Management communicates the calendar early which allows me to block the time I need for board preparation. My employer values board service because it elevates leadership capacity for the enterprise. But I personally have to manage the tension — because the calendar doesn’t magically balance itself.

I carve out preparation time separate from my operator responsibilities. I enjoy the pre-reads because they allow me to walk into committee and executive sessions prepared for meaningful dialogue. But I also recognize this truth: work/ life balance is not optional. You must choose wisely. If you do not intentionally manage priorities, something will fall short. Make choices that fit the season you are in — and be honest about your capacity.

Career Mastered: What is your advice for women aspiring to board service?

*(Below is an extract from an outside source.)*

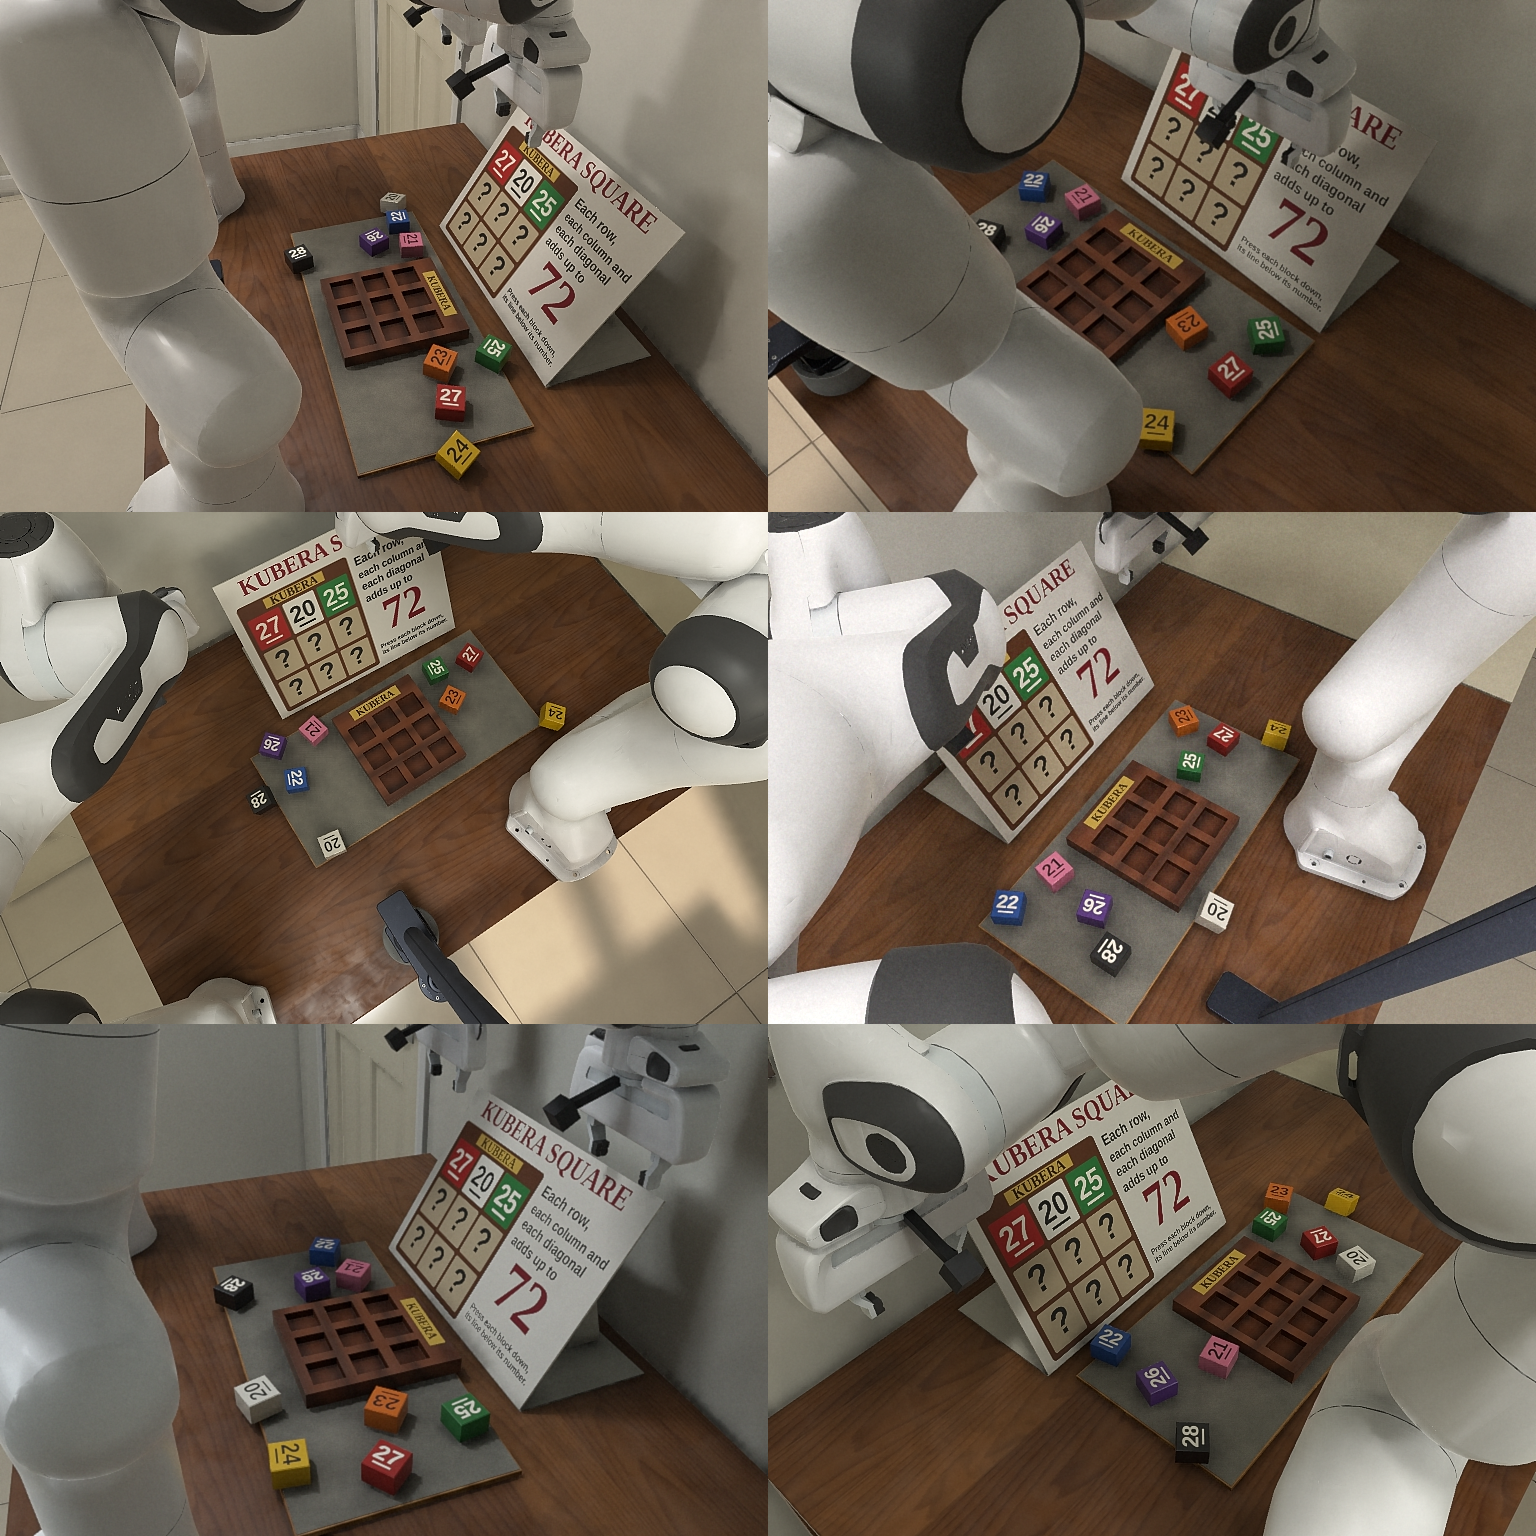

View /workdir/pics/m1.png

Michelle: There are three areas I would emphasize:

  1. Build depth. Develop real operational and leadership range across multiple functions. Your signature capability matters — but you also need to demonstrate how you drive financial outcomes, build teams, and manage risk. Your background should connect operator excellence to enterprise value creation.
  2. Network intentionally. Board opportunities surface through relationships — especially with current directors, search firms, and senior industry leaders. Raise your hand for board prep work in your operator role. This teaches you how your work is elevated into the boardroom. Lead with curiosity. Network with confidence in your readiness. Show up authentically.

    Lastly — lift other women. Share names. Offer feedback. Coach one another. Boardrooms evolve when we make room for more of us — one qualified woman at a time.

  3. Interview intentionally. When the invitation comes — prepare. Study the company, the board, the strategy, the headwinds. Know how you create value at the table. And remember — you are also deciding if the board aligns with your values and leadership style. Fit matters.